When I say my brother Paul and I grew up in a sawmill, I’m not exaggerating. We spent most weekends and a great deal of every school
holiday at the Venables sawmill, the family business in Stafford.
Paul and I played, watched and listened. We saw
how the sawyers and the graders went about their work. We felt the textures of freshly cut and seasoned wood, we sniffed the scent of
resin - oak, ash, beech - we knew at first hand the structure, the colour and the grain of each. We learned the story of their
long years of growth in the woodland and how rain and drought and soil and location had affected their development.
This was our life, our father’s life, and the life of three generations before him. Our working destiny was cut, shaped and formed in the
sawmill. Here we breakfasted and lunched together. Here we discussed and argued, sometimes passionately, about every aspect of a sawmillers business.
I remember well the first time I was sent to France to look for new sources of quality Oak. Our stocks had been sadly depleted by the
restoration of a cathedral roof destroyed in a devastating fire. I spent a week driving the four corners of France finally finding a sawmill
with the quality of oak we were looking for. On my return I described the place to my grandfather, retired many years from the business. “Yes”,
He said, “Monsieur Durand owns that mill.” He had done business with that same mill fifty years before I got there and he had found them one of
his best suppliers. The pace of life changes but the knowledge of wood is handed on from one generation to another.
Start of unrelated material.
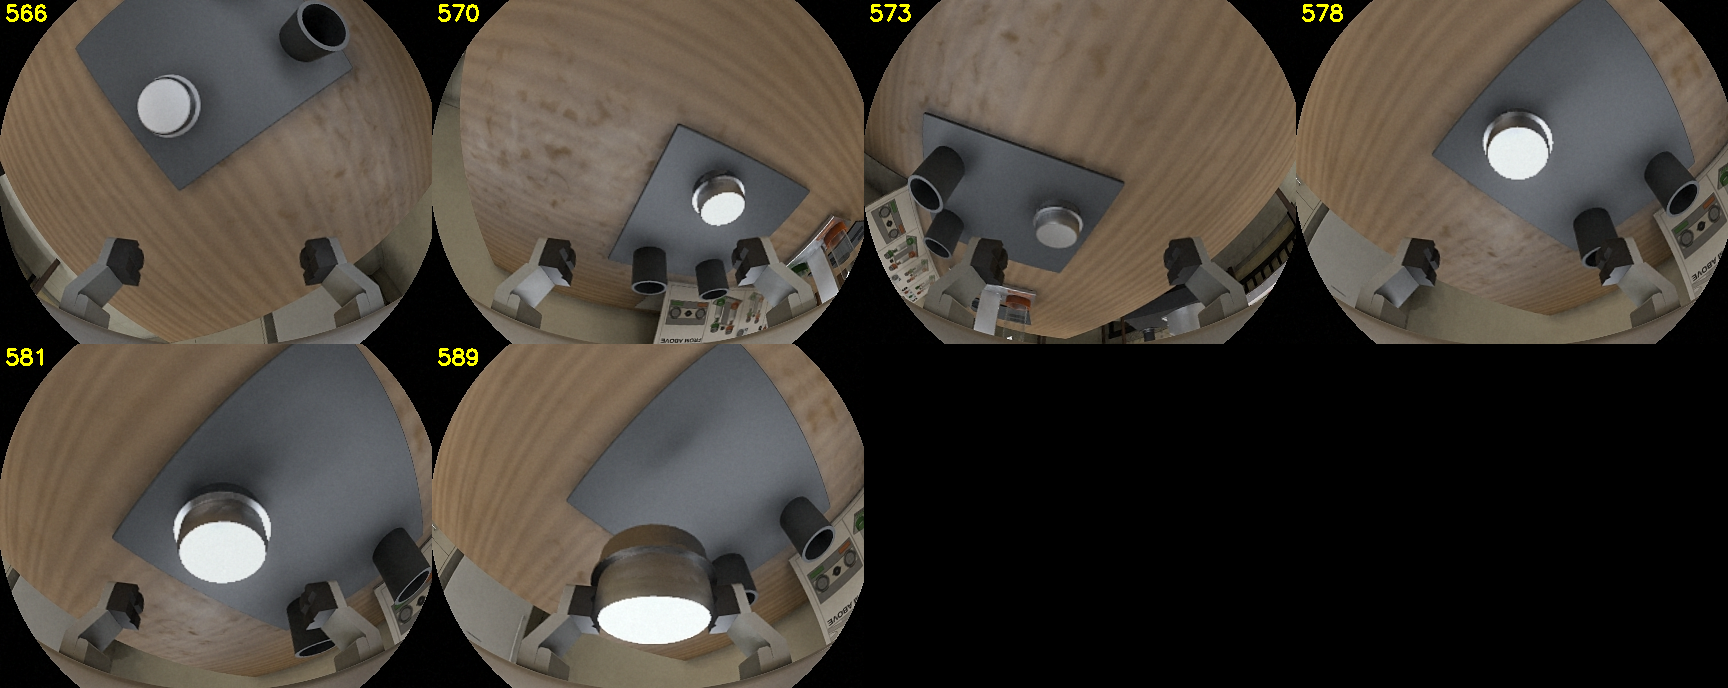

Paul and I started to buy in France in the early 1980’s and it’s not just brotherly love when I say that I believe that there is no-one in the
UK with the knowledge of French sawmills that Paul has. Wood is like wine, and different trees grown in different regions produce different
grades of timber. To Paul knowledge of wood is a sixth sense.
Our work here at Venables Brothers is based on a knowledge of and lifelong passion for our material. This is rooted in generations of
experience with a hefty wedge of professionalism thrown in.